The last test case in the example program is $\tfrac{1}{\pi} \int_0^{\pi} \cos(10 t - (20+10i) \sin(t)) dt$ ($= J_{10}(20+10i)$). You can change $\cos$ to $\operatorname{erf}$ (_acb_poly_cos_series to _acb_hypgeom_erf_series) and check that it works. In fact, the new integrand peaks with a magnitude around $10^{38}$ while the result has magnitude around $10^{15}$, so this is a nice test case for handling severe cancellation. With 20d target accuracy and 60d working precision, the program gives
(-1.55...e+24 + 5.83...e+23j) +/- (1.27e+103, 1.27e+103j)

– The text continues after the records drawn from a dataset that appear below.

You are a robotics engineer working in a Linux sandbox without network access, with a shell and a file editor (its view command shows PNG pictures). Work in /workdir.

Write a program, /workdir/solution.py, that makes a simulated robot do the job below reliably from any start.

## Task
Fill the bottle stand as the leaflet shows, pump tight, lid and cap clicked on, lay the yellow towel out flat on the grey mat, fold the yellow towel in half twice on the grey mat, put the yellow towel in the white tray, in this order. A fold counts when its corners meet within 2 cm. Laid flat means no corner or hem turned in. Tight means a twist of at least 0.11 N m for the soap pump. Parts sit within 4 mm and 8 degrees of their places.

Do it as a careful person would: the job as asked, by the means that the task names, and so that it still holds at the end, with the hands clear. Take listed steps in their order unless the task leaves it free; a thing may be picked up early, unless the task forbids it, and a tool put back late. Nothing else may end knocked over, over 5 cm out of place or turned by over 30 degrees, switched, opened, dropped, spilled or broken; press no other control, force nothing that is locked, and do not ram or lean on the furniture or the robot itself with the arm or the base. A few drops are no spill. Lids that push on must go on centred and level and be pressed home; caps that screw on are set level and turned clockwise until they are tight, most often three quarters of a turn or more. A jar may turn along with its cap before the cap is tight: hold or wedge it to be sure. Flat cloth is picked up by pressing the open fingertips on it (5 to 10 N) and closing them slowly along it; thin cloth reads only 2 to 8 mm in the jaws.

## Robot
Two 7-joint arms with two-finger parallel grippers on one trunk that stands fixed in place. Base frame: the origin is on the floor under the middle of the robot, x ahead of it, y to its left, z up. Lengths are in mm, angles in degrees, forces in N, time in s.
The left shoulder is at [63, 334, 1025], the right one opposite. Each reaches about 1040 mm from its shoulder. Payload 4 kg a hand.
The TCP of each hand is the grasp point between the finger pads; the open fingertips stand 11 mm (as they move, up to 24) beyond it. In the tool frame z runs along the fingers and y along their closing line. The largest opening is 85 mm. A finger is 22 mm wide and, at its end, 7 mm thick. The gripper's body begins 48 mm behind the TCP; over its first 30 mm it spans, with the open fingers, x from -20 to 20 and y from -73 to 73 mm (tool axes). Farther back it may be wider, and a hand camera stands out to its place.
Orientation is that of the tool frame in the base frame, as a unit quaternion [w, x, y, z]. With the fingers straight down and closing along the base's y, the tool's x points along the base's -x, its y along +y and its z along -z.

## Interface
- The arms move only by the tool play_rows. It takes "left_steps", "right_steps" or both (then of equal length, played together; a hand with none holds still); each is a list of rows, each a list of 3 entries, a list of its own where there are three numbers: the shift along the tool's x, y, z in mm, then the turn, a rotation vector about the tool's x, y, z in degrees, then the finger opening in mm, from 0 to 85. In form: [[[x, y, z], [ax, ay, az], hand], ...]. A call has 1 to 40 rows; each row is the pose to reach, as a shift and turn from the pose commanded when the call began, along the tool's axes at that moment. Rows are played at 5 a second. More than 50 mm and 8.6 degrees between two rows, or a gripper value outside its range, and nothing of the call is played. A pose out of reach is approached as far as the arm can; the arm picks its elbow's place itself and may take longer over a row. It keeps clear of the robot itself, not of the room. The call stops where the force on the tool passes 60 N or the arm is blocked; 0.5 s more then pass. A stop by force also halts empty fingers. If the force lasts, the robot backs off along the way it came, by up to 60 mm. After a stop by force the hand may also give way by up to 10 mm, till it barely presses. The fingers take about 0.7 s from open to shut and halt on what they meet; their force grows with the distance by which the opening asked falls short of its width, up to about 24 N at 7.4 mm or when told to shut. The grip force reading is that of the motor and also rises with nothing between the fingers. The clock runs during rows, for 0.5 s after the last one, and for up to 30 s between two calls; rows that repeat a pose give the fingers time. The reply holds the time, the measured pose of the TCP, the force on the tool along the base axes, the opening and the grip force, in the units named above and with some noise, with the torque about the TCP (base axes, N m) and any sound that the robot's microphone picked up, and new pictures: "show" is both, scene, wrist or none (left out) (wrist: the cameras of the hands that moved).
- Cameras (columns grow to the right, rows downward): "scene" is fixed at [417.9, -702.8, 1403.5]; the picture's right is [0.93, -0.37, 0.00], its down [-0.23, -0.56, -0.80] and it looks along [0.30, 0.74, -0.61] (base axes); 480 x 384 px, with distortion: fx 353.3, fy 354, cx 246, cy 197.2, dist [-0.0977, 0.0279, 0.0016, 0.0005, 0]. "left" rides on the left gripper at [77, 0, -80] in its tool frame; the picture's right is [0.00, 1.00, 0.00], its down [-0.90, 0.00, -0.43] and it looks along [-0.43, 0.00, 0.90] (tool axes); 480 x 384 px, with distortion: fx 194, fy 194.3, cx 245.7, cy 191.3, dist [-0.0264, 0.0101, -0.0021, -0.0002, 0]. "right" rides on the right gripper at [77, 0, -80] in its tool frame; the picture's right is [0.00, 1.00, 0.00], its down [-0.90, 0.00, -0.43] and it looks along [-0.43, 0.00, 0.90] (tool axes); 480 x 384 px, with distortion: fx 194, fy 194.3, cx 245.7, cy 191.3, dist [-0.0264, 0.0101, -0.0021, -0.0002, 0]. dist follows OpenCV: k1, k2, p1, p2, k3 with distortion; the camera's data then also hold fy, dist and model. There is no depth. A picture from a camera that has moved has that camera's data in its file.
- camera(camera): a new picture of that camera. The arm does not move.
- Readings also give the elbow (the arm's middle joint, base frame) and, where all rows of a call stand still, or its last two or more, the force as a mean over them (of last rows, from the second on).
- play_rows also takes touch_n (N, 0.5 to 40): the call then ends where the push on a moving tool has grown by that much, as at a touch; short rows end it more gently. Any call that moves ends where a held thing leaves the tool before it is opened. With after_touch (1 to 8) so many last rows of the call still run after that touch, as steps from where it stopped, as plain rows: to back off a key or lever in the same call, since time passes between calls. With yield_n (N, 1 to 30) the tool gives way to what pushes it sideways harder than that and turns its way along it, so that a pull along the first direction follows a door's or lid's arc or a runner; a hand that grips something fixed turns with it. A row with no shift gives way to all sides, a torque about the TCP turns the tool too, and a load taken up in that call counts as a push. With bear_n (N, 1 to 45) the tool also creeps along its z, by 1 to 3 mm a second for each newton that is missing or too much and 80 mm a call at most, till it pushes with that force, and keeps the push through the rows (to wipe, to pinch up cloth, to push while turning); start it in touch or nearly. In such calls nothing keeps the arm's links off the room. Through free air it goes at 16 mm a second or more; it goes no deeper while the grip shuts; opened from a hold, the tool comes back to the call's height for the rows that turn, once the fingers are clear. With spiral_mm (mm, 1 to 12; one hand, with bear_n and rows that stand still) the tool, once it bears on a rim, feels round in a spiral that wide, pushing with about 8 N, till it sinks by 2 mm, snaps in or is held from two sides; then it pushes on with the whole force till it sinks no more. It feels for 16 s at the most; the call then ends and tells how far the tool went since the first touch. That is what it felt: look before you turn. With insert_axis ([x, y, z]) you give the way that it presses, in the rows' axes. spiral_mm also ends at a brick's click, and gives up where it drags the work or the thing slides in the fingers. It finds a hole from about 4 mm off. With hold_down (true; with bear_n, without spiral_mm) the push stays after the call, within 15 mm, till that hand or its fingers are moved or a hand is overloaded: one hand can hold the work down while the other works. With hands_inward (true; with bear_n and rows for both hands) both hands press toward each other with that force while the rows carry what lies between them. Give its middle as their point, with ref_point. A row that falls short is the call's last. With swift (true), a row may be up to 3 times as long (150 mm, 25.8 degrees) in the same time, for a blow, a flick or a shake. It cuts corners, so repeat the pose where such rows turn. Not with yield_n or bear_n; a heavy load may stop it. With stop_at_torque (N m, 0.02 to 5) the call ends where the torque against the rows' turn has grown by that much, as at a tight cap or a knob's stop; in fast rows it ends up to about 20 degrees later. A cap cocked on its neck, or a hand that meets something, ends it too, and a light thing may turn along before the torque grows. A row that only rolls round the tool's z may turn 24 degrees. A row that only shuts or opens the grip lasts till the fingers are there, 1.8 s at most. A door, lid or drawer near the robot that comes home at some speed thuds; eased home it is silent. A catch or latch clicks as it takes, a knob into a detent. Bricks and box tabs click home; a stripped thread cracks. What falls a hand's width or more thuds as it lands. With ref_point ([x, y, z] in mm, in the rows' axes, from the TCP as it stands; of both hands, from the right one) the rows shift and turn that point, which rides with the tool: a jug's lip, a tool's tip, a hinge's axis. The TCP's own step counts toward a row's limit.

where the resulting midpoint is inaccurate but correctly enclosed, and with 80d target accuracy and 240d working precision, it gives
(868463919173069.624... + 85377491518329.173...j) +/- (1.9e-65, 2.37e-66j).
This takes 1.5 seconds.
I would not necessarily recommend using this code for anything serious, for a few reasons. First, the interface is very low level and inconvenient to work with. Some kind of high-level wrapper would make sense. (Note that Arb is a Sage package, but no Sage wrapper for this particular code has been written yet.)
Further, the code needs to bound the integrand on a surrounding contour to get error bounds for the series truncations (via the Cauchy integral formula). This is done semi-automatically by evaluating the integrand on "thick" input intervals, subdividing if necessary. This can be slow and might fail to converge. For low precision integration, computing the original integral directly by naive subdivision might be better.
The current version of the code also requires that the user input a radius that is known a priori to isolate the integration path from any singularities. Singularities on the integration path itself are obviously not supported at all.
A more robust way to do integration is with Taylor models, i.e. truncated Taylor series together with bounds on the approximation error that are propagated automatically upon function composition. This is more efficient, and works natively with real analytic functions, or even non-analytic functions like $|x|$. Taylor models could presumably also be extended to Puiseux-type series to support algebraic and logarithmic endpoint singularities. Unfortunately, I'm not aware of any work so far on implementing Taylor models for higher special functions. It's on my list of things to work on...
Some people have also worked on rigorous error bounds for the double exponential integration formula, but I'm not aware of any general-purpose implementations yet.
While this doesn't quite answer your question, you might have some success combining Arb's special functions with other packages for integration. The main caveat is that Arb doesn't always compute very tight enclosures for special functions, which is hard to do in general. For example, the $\operatorname{erf}(x)$ implementation currently computes reasonably tight enclosures, but the $\Gamma(s,x)$ implementation does not (see this). This doesn't matter much for algorithms that only sample the integrand at discrete points (it's enough to increase the precision by $p$ bits to circumvent $p$ bits of cancellation), but it can be an obstacle for algorithms that need enclosures on "thick" input intervals (subdividing requires $2^p$ function evaluations).